Как же это случилось…
— Мы знаем… — заныл Толик, зачем-то помешивая ложечкой водку в стакане.
— Нет, Толик, я всё вспомнил. Вот как было. Когда я сворачивал с Костомаровского моста на набережную мимо монастыря, меня вдруг ослепило сверкнувшее на солнце золото креста Спасской церкви. Оно и было причиной, что я не заметил тоже поворачивающего, но раньше меня, здоровенного панелевоза, и совсем не в тормозе было дело, хотя и плохие они у меня, но ехал-то я медленно. Я попал ему в колесо, он де занял собой всю мостовую. Зачем я глянул на крест? Не знаю. Видно, КТО_ТО звал меня. В тот же миг вылетел я из седла и полетел под откос, тут до края было недалеко, и я сразу влупился в электрический столб прямо над головой. И так показалось мне, что взвился я метров на десять к небу. Я видел кувыркающийся свой мотоцикл, смачно раздавил его грузовик, и свое несчастное, распластанное тело с расколотым черепом, из волос выдавился белый мозг с кровью…
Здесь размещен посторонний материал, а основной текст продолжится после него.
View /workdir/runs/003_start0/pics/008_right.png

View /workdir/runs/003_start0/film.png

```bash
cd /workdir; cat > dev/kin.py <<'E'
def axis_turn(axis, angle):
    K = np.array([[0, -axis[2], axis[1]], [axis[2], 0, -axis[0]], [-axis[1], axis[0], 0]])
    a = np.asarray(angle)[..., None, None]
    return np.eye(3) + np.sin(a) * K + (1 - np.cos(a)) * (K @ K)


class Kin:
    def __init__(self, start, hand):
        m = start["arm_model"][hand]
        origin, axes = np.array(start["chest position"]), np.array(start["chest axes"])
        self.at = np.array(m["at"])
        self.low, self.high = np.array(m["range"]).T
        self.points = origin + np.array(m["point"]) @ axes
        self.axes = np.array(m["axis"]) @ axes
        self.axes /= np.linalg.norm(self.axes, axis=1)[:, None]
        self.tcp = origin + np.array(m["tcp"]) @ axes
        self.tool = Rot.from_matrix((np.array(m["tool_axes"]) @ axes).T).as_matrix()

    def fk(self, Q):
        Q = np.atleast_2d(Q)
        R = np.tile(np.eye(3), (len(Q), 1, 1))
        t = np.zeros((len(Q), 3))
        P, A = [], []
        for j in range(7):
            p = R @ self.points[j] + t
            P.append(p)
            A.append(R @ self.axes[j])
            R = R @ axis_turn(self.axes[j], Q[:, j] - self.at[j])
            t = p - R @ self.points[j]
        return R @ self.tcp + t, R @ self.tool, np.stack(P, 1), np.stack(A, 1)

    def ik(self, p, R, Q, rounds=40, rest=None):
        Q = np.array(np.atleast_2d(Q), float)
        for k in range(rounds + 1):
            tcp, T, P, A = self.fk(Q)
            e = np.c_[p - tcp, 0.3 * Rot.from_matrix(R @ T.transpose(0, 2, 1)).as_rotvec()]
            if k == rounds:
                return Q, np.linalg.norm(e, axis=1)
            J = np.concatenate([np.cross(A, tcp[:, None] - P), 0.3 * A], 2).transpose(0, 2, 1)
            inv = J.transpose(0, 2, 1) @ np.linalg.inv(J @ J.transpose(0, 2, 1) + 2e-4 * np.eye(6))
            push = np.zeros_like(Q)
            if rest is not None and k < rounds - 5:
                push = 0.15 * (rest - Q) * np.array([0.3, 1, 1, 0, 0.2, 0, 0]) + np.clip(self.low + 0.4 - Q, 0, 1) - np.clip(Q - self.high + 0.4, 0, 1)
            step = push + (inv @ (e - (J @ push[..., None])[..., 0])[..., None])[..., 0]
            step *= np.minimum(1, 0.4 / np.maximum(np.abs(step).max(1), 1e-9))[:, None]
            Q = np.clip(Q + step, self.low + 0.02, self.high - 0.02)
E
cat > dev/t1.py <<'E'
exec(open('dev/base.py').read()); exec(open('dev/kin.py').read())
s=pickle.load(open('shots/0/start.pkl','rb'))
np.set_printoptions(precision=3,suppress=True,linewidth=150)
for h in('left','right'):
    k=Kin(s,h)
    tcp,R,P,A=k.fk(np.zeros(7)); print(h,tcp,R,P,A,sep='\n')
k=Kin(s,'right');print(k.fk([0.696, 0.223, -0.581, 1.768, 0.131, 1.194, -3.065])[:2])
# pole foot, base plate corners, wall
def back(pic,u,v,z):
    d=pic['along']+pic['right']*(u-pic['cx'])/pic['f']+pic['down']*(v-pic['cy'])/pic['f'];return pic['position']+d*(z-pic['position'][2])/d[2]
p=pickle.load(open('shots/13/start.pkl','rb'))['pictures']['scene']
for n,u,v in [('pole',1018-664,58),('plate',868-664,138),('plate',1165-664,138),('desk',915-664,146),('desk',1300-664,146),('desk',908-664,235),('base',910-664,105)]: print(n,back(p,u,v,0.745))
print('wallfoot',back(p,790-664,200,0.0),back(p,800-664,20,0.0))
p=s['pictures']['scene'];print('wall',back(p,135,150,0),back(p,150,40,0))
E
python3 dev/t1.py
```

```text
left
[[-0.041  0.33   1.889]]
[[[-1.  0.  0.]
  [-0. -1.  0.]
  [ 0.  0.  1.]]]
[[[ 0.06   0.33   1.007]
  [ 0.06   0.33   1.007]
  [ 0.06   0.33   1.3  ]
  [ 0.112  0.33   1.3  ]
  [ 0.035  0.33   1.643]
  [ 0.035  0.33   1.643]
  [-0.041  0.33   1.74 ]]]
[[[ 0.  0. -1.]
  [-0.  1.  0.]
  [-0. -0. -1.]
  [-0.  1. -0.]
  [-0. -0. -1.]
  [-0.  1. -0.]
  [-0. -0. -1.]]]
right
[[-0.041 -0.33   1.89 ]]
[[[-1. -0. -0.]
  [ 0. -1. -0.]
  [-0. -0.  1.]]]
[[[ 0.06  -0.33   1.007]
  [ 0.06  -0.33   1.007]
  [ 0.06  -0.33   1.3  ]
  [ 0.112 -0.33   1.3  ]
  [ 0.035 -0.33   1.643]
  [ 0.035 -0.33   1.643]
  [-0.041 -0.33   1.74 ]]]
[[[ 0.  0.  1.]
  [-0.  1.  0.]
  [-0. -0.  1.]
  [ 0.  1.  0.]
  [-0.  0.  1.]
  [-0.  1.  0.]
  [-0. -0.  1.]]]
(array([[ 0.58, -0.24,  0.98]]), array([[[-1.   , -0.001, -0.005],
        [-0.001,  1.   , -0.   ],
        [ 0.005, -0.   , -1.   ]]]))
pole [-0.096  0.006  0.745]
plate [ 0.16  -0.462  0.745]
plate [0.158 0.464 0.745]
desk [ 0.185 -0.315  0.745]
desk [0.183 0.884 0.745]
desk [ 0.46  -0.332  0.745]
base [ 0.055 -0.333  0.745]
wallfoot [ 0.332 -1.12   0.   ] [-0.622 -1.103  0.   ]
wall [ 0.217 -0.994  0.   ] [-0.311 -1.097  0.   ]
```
Когда я воспарил, то снова увидел пылающий крест, он костром разросся в полнеба, жаром дохнуло на меня, а огнь вдруг превратился в голубое лицо Богородицы, Царицы Небесной, и Она протянула ко мне длинные голубые ладони, и я утонул в них.
Не смейтесь, не смейтесь, братья и сестры мои, но я услыхал ЕЕ голос, словно бы вздох моря: «Ничего, миленький, ты спасен, ты еще вернешься сюда».
И вот — я вернулся.
Выпьем же за Спасительницу нашу, за Нечаянную Радость, за Матерь Божью! Конечно, за Нее пить не надо, а молиться Ей, но ведь мы молиться не умеем, не молиться нас учили, а пить. Но Она простит нас.
Все снова выпили, но чувствовалось, что тост мой им был непонятен и не понравился. Кроме, естественно, старушек. Им понравилась Мать Христова с голубыми руками.
Однако старичок, бывший наш домоуправ Сергей Сергеич (он мне унитаз новый поставил в шестьдесят четвертом году), с железными очками без стекол на носу, в наступившем молчании вопросил тихим, жестяным голосом:
— Но все-таки, Володь, где ты жил? Двадцать лет, говоришь.
А уже сильно завечерело. В дымно-розовом небе повизгивали носящиеся над дворами стрижи. Старые тополя склоняли к нам шелестящею листву, их первый пух плавал в воздухе.